Было такое скопление военных и простого народа, что вся дорога от города до места, назначенного для погребения, то есть до часовни в открытом поле, была запружена всадниками и пешеходами в трауре. Атос избрал последним своим обиталищем место в ограде этой часовни, построенной им на границе его владений. Он велел доставить для нее камни, вывезенные в 1550 году из средневекового замка в Берри, где протекала его ранняя юность.

Часовня, таким образом, как бы перенесенная и перестроенная, была окружена чащей тополей и смоковниц. Каждое воскресенье в ней служил священник из соседнего поселения, которому Атос платил за это ежегодно по двести ливров. Таким образом, земледельцы, находившиеся у него в вассальной зависимости, числом около сорока, а также работники и фермеры с семьями приходили сюда слушать мессу, и им не надо было для этого отправляться в город.

Позади часовни, огражденной двумя густо разросшимися живыми изгородями из орешника, кустов бузины и боярышника, окопанными глубоким рвом, находился небольшой участок невозделанной земли.

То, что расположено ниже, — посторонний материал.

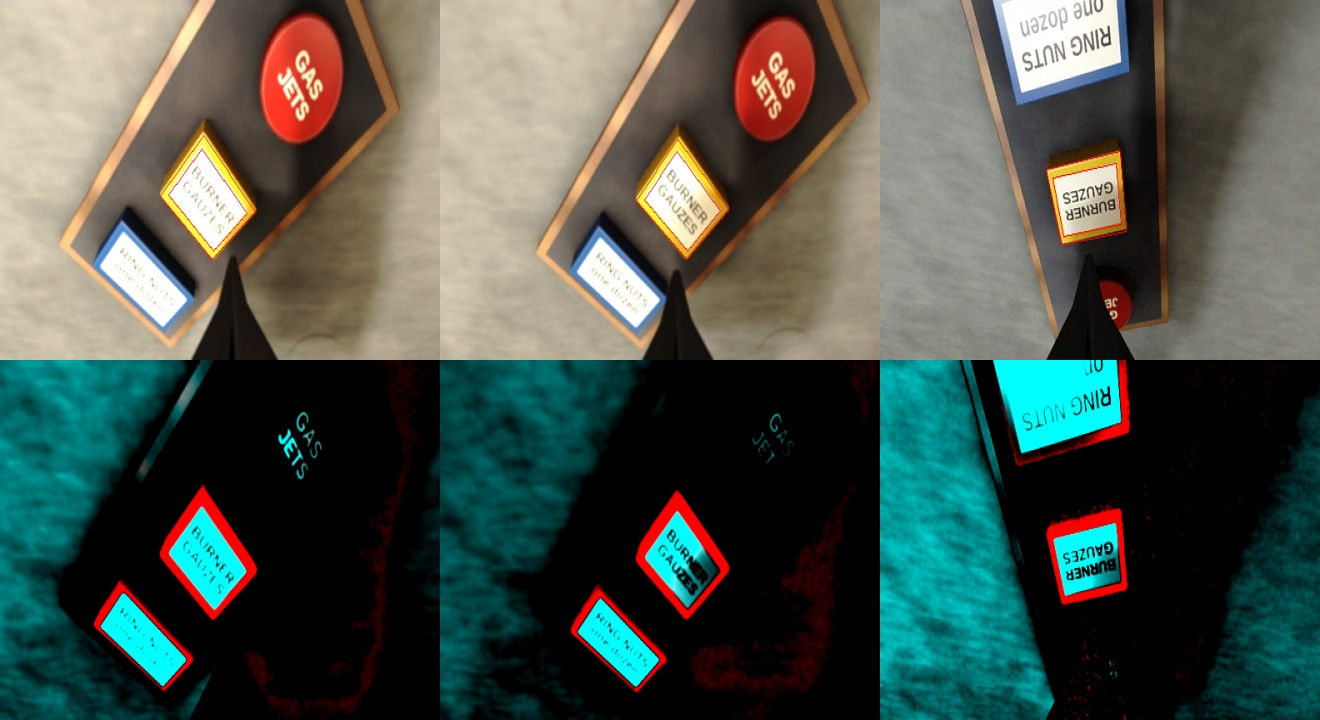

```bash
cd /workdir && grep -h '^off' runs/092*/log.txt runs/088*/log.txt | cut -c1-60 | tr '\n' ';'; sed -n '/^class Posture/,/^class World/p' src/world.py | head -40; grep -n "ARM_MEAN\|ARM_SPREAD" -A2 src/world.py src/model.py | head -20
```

Он был восхитителен своей девственною нетронутостью, восхитителен тем, что мхи здесь были высокими, как нигде, тем, что здесь сливали свои ароматы дикие гелиотропы и желтый левкой, тем, что у подножия стройных каштанов пробивался обильный источник, запертый в бассейне из мрамора, тем, что над полянкой, поросшей тимьяном, носились бесчисленные рои пчел, прилетавших сюда со всех соседних полей, тем, наконец, что зяблики и зорянки распевали тут от зари до зари, покачиваясь на ветках между гроздьями цветущих кустов.